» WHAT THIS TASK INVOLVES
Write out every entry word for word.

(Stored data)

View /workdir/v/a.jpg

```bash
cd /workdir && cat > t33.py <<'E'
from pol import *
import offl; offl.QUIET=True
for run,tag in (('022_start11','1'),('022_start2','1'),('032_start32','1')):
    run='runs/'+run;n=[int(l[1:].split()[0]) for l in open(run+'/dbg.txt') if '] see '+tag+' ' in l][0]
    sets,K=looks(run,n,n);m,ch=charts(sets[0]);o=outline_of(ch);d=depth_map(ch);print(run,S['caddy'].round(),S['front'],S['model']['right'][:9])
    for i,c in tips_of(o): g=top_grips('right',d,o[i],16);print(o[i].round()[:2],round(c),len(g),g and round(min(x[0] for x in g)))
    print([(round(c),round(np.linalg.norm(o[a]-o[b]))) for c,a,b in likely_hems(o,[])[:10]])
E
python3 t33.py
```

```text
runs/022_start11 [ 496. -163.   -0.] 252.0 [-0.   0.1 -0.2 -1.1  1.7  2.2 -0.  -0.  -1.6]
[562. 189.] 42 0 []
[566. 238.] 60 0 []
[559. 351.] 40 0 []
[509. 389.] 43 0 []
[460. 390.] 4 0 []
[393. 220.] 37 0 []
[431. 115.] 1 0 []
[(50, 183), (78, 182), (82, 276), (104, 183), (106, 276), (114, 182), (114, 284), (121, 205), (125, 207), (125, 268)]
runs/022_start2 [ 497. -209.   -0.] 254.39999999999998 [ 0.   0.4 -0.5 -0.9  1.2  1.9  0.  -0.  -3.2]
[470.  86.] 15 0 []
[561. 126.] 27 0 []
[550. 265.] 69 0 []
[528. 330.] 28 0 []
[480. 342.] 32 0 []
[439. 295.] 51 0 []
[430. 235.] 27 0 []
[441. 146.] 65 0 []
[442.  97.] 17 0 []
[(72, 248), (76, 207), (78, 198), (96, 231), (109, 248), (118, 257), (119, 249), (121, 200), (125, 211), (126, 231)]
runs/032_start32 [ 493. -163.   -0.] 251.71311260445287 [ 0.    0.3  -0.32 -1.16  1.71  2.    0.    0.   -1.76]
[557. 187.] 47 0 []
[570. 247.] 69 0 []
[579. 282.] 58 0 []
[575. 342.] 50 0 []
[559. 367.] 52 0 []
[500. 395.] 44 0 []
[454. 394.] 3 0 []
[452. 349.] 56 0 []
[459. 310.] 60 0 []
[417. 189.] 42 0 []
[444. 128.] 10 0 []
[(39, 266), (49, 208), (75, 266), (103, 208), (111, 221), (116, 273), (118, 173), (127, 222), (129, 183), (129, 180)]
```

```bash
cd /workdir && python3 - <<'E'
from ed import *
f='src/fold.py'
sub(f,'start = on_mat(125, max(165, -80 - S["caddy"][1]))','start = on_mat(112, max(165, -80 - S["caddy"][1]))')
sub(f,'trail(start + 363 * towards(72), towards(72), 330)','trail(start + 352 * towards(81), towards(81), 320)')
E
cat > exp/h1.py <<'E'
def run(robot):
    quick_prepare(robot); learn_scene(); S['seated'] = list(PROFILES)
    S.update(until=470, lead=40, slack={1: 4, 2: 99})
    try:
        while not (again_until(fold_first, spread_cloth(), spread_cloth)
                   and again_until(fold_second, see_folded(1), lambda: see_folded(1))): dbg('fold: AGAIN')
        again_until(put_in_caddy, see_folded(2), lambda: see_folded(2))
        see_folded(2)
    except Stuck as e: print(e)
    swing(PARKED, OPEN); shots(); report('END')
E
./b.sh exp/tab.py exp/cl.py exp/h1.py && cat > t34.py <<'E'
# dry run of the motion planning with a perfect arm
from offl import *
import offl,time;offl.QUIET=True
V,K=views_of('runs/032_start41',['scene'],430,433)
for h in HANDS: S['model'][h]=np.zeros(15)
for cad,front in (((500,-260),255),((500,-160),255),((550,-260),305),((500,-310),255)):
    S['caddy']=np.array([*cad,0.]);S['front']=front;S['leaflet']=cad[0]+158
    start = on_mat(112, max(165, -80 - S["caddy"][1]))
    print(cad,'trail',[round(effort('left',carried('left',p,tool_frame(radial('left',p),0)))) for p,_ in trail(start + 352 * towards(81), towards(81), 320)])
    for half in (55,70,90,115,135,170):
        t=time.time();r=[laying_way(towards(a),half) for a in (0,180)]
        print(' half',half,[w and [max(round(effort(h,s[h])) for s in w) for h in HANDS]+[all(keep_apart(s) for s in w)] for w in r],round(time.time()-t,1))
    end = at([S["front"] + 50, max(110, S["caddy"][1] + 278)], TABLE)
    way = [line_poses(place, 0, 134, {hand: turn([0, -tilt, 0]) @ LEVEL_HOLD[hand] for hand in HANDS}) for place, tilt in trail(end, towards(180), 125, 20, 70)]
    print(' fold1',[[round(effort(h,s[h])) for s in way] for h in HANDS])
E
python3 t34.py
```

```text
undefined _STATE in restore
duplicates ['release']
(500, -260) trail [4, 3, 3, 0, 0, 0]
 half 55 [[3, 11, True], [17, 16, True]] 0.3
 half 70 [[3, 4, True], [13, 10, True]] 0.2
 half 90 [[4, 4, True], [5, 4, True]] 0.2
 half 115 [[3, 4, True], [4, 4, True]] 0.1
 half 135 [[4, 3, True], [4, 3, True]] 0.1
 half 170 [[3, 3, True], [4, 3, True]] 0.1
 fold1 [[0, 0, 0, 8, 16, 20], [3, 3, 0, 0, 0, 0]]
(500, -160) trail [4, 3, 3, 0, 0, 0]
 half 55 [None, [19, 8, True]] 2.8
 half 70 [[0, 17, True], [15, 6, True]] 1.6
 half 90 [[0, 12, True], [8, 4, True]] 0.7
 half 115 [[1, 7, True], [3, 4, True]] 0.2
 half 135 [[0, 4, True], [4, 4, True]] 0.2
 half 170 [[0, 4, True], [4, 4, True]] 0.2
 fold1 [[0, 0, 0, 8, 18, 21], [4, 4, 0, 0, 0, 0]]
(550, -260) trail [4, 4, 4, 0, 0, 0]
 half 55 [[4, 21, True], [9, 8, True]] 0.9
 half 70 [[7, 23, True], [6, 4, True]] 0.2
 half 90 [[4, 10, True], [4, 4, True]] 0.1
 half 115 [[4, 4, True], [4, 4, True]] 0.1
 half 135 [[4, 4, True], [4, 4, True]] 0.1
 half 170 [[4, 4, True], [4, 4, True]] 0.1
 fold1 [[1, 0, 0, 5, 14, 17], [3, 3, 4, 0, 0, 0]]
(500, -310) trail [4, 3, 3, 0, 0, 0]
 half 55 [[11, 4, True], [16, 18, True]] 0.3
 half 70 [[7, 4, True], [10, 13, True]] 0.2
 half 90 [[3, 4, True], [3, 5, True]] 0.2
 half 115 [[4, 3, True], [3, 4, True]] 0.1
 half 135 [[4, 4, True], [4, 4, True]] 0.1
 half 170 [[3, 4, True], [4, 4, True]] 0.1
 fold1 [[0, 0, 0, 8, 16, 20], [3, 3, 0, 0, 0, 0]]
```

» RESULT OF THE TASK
View /workdir/v/a.jpg

```bash
cd /workdir && cat > t33.py <<'E'
from pol import *
import offl; offl.QUIET=True
for run,tag in (('022_start11','1'),('022_start2','1'),('032_start32','1')):
    run='runs/'+run;n=[int(l[1:].split()[0]) for l in open(run+'/dbg.txt') if '] see '+tag+' ' in l][0]
    sets,K=looks(run,n,n);m,ch=charts(sets[0]);o=outline_of(ch);d=depth_map(ch);print(run,S['caddy'].round(),S['front'],S['model']['right'][:9])
    for i,c in tips_of(o): g=top_grips('right',d,o[i],16);print(o[i].round()[:2],round(c),len(g),g and round(min(x[0] for x in g)))
    print([(round(c),round(np.linalg.norm(o[a]-o[b]))) for c,a,b in likely_hems(o,[])[:10]])
E
python3 t33.py
```

```text
runs/022_start11 [ 496. -163.   -0.] 252.0 [-0.   0.1 -0.2 -1.1  1.7  2.2 -0.  -0.  -1.6]
[562. 189.] 42 0 []
[566. 238.] 60 0 []
[559. 351.] 40 0 []
[509. 389.] 43 0 []
[460. 390.] 4 0 []
[393. 220.] 37 0 []
[431. 115.] 1 0 []
[(50, 183), (78, 182), (82, 276), (104, 183), (106, 276), (114, 182), (114, 284), (121, 205), (125, 207), (125, 268)]
runs/022_start2 [ 497. -209.   -0.] 254.39999999999998 [ 0.   0.4 -0.5 -0.9  1.2  1.9  0.  -0.  -3.2]
[470.  86.] 15 0 []
[561. 126.] 27 0 []
[550. 265.] 69 0 []
[528. 330.] 28 0 []
[480. 342.] 32 0 []
[439. 295.] 51 0 []
[430. 235.] 27 0 []
[441. 146.] 65 0 []
[442.  97.] 17 0 []
[(72, 248), (76, 207), (78, 198), (96, 231), (109, 248), (118, 257), (119, 249), (121, 200), (125, 211), (126, 231)]
runs/032_start32 [ 493. -163.   -0.] 251.71311260445287 [ 0.    0.3  -0.32 -1.16  1.71  2.    0.    0.   -1.76]
[557. 187.] 47 0 []
[570. 247.] 69 0 []
[579. 282.] 58 0 []
[575. 342.] 50 0 []
[559. 367.] 52 0 []
[500. 395.] 44 0 []
[454. 394.] 3 0 []
[452. 349.] 56 0 []
[459. 310.] 60 0 []
[417. 189.] 42 0 []
[444. 128.] 10 0 []
[(39, 266), (49, 208), (75, 266), (103, 208), (111, 221), (116, 273), (118, 173), (127, 222), (129, 183), (129, 180)]
```

```bash
cd /workdir && python3 - <<'E'
from ed import *
f='src/fold.py'
sub(f,'start = on_mat(125, max(165, -80 - S["caddy"][1]))','start = on_mat(112, max(165, -80 - S["caddy"][1]))')
sub(f,'trail(start + 363 * towards(72), towards(72), 330)','trail(start + 352 * towards(81), towards(81), 320)')
E
cat > exp/h1.py <<'E'
def run(robot):
    quick_prepare(robot); learn_scene(); S['seated'] = list(PROFILES)
    S.update(until=470, lead=40, slack={1: 4, 2: 99})
    try:
        while not (again_until(fold_first, spread_cloth(), spread_cloth)
                   and again_until(fold_second, see_folded(1), lambda: see_folded(1))): dbg('fold: AGAIN')
        again_until(put_in_caddy, see_folded(2), lambda: see_folded(2))
        see_folded(2)
    except Stuck as e: print(e)
    swing(PARKED, OPEN); shots(); report('END')
E
./b.sh exp/tab.py exp/cl.py exp/h1.py && cat > t34.py <<'E'
# dry run of the motion planning with a perfect arm
from offl import *
import offl,time;offl.QUIET=True
V,K=views_of('runs/032_start41',['scene'],430,433)
for h in HANDS: S['model'][h]=np.zeros(15)
for cad,front in (((500,-260),255),((500,-160),255),((550,-260),305),((500,-310),255)):
    S['caddy']=np.array([*cad,0.]);S['front']=front;S['leaflet']=cad[0]+158
    start = on_mat(112, max(165, -80 - S["caddy"][1]))
    print(cad,'trail',[round(effort('left',carried('left',p,tool_frame(radial('left',p),0)))) for p,_ in trail(start + 352 * towards(81), towards(81), 320)])
    for half in (55,70,90,115,135,170):
        t=time.time();r=[laying_way(towards(a),half) for a in (0,180)]
        print(' half',half,[w and [max(round(effort(h,s[h])) for s in w) for h in HANDS]+[all(keep_apart(s) for s in w)] for w in r],round(time.time()-t,1))
    end = at([S["front"] + 50, max(110, S["caddy"][1] + 278)], TABLE)
    way = [line_poses(place, 0, 134, {hand: turn([0, -tilt, 0]) @ LEVEL_HOLD[hand] for hand in HANDS}) for place, tilt in trail(end, towards(180), 125, 20, 70)]
    print(' fold1',[[round(effort(h,s[h])) for s in way] for h in HANDS])
E
python3 t34.py
```

```text
undefined _STATE in restore
duplicates ['release']
(500, -260) trail [4, 3, 3, 0, 0, 0]
 half 55 [[3, 11, True], [17, 16, True]] 0.3
 half 70 [[3, 4, True], [13, 10, True]] 0.2
 half 90 [[4, 4, True], [5, 4, True]] 0.2
 half 115 [[3, 4, True], [4, 4, True]] 0.1
 half 135 [[4, 3, True], [4, 3, True]] 0.1
 half 170 [[3, 3, True], [4, 3, True]] 0.1
 fold1 [[0, 0, 0, 8, 16, 20], [3, 3, 0, 0, 0, 0]]
(500, -160) trail [4, 3, 3, 0, 0, 0]
 half 55 [None, [19, 8, True]] 2.8
 half 70 [[0, 17, True], [15, 6, True]] 1.6
 half 90 [[0, 12, True], [8, 4, True]] 0.7
 half 115 [[1, 7, True], [3, 4, True]] 0.2
 half 135 [[0, 4, True], [4, 4, True]] 0.2
 half 170 [[0, 4, True], [4, 4, True]] 0.2
 fold1 [[0, 0, 0, 8, 18, 21], [4, 4, 0, 0, 0, 0]]
(550, -260) trail [4, 4, 4, 0, 0, 0]
 half 55 [[4, 21, True], [9, 8, True]] 0.9
 half 70 [[7, 23, True], [6, 4, True]] 0.2
 half 90 [[4, 10, True], [4, 4, True]] 0.1
 half 115 [[4, 4, True], [4, 4, True]] 0.1
 half 135 [[4, 4, True], [4, 4, True]] 0.1
 half 170 [[4, 4, True], [4, 4, True]] 0.1
 fold1 [[1, 0, 0, 5, 14, 17], [3, 3, 4, 0, 0, 0]]
(500, -310) trail [4, 3, 3, 0, 0, 0]
 half 55 [[11, 4, True], [16, 18, True]] 0.3
 half 70 [[7, 4, True], [10, 13, True]] 0.2
 half 90 [[3, 4, True], [3, 5, True]] 0.2
 half 115 [[4, 3, True], [3, 4, True]] 0.1
 half 135 [[4, 4, True], [4, 4, True]] 0.1
 half 170 [[3, 4, True], [4, 4, True]] 0.1
 fold1 [[0, 0, 0, 8, 16, 20], [3, 3, 0, 0, 0, 0]]
```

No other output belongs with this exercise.